While my bestie and I were on a playdate, she got notification of an audition, and of course, we went. Because it was at one of the big commercial facilities, it was no big deal for me to be a plus-one, as all I was going to do was hang out in the lobby and play Words With Friends on my gadget ’til it was time to leave.

But instead, I studied people. Actors. Actors waiting to go in for their auditions. Actors reviewing sides. Actors reading signs posted up on corkboards outside session rooms. Actors doing laps to see what else was casting and who was there. Actors taking wardrobe changes into the restrooms. Actors eyeing each other, meticulously.

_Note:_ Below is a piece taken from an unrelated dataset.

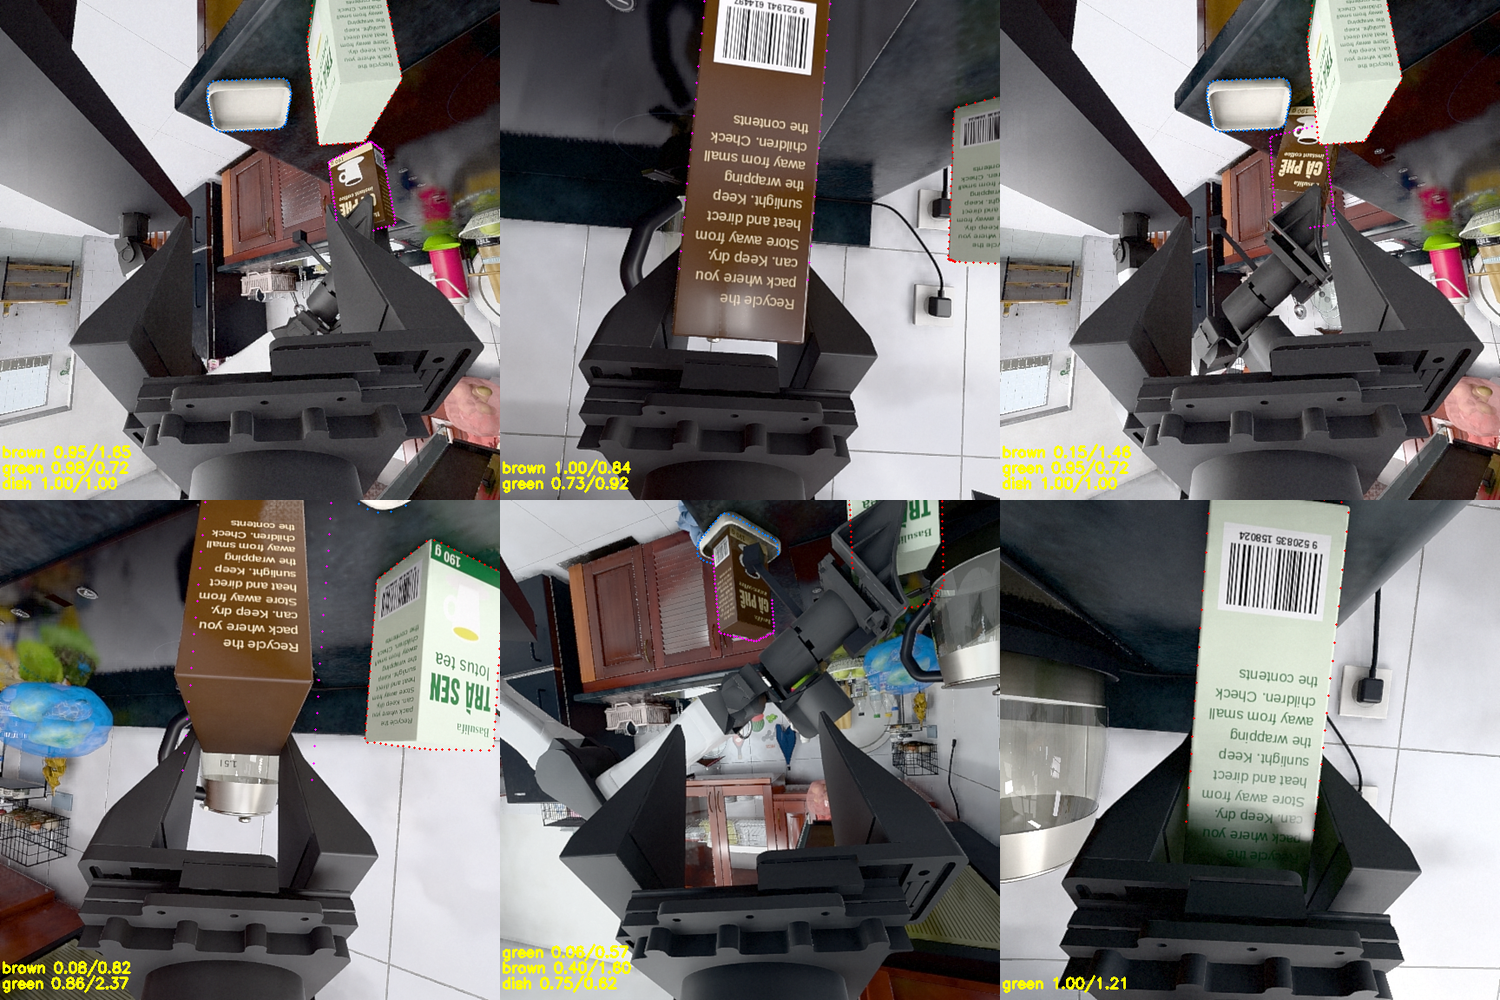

What was most fascinating to me was the actor who would walk in, case the joint, then start second-guessing everything: “Oh, they’re going ethnic. Oh, they’re seeing everybody. Oh, they’re skewing younger. Oh, they want a blonde. Oh, they’re looking to go urban chic with the clothing.” As if anything anyone sees in the waiting room is a full-on memo from the producers about decisions that have been made, from the top!

It’s crazy! But I realized, sitting there, that this part of my brain — despite the re-bagging groceries I did last year after a hand modeling audition — is actually disabled. And thank goodness! I had forgotten how exhausting that little part of the actor brain could be. It’s the part that majors in self-doubt and feeds on observations that may have no basis in what is actually true about the environment. It’s the inner critic, using fuel from the outside, just at the most crucial pre-audition moment.

What I recommend, if your self-doubt gets loudest right before you’re walking into the room, is that you employ the Critic Spot and relegate that chatty no-good to some other physical space. So, you’re making a deal: You’ll hear it out, in case there is something relevant being said, there, but you’ll not let it derail you right before you’re headed in to read. It may speak to you outside, in the car. So, you start hearing it chatter, creating doubt about choices you already made long before you entered the casting facility, and you say, “Okay. I’ll hear you. Let’s go outside.”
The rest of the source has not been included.